Joe swore to tell her.

Then, he asked, “What news on Blackout?”

“Same and worse,” I told him, then, filled him in on the latest video by Blackout.

“He shot the new victim in Las Vegas, where, by the way, Cindy was continuing her book tour. She’s okay, thank God.Glowing a little, to tell the truth. But this killing in Vegas isn’t a coincidence. You’re a psychology pro. Cindy is doing another book signing next week in Scottsdale. Why is she doing this? Is she sticking her tongue out at Blackout?”

“I’m not a real shrink, you know.”

“What’s she doing, Joe?”

“Ahh, wild guess. She’s restoring her self-esteem. That year with Burke would have depressed anyone. I think despite the murders, she’s getting back up on the horse.”

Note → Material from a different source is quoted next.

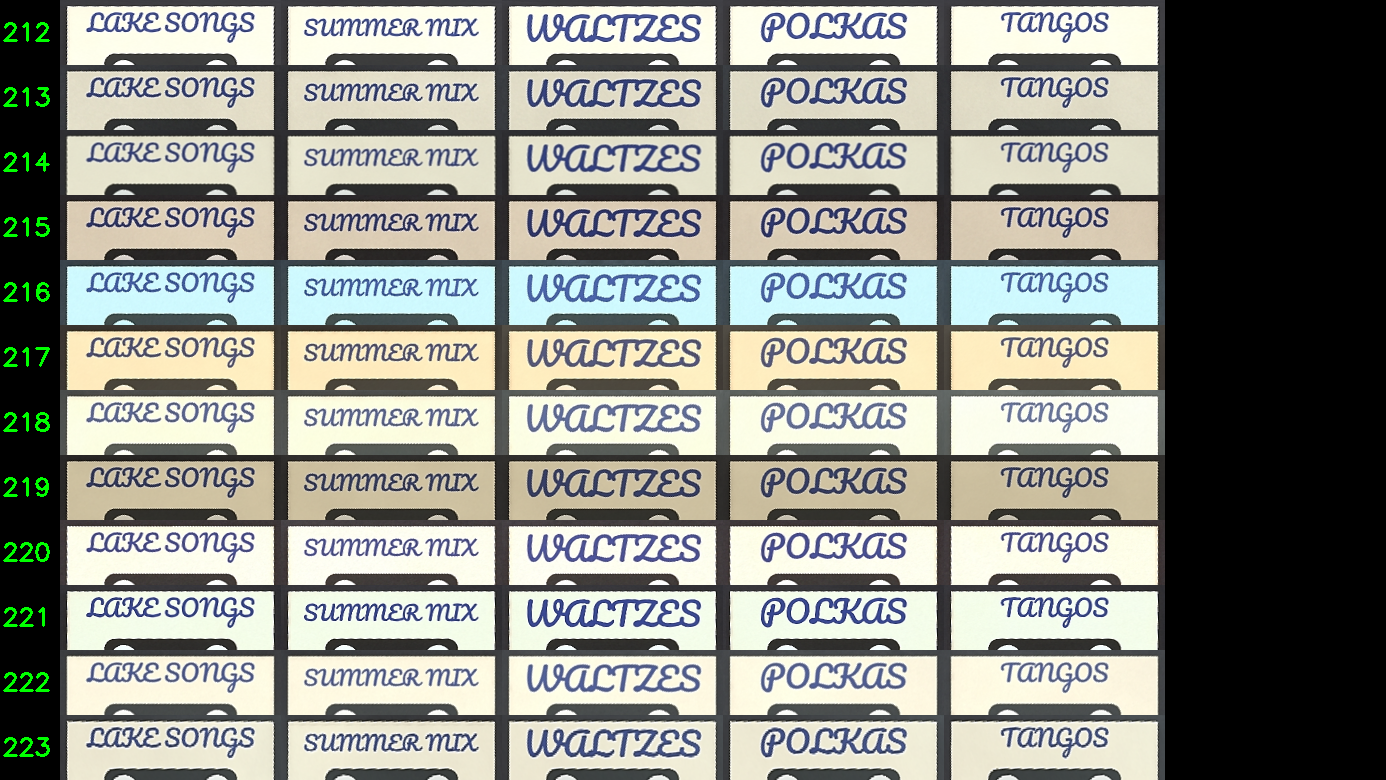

I was quiet, thinking about that, Cindy getting her courage on. And I thought about the dark street all around my empty apartment. I wished that Joe was here in his big chair wearing his blue striped pajamas, that Julie was in her big-girl bed with Martha, and that Team Blackout held the key to his identity.

That’s when a thought I’d been hiding from myself jumped out and said “Boo.”

Blackout was making plans for Phoenix.

An incoming call beeped. It was Brady.

I thanked my husband for his input, told him I loved him, and missed him. We exchanged I love yous and after confirmation of flight details tomorrow, I switched over to my incoming call.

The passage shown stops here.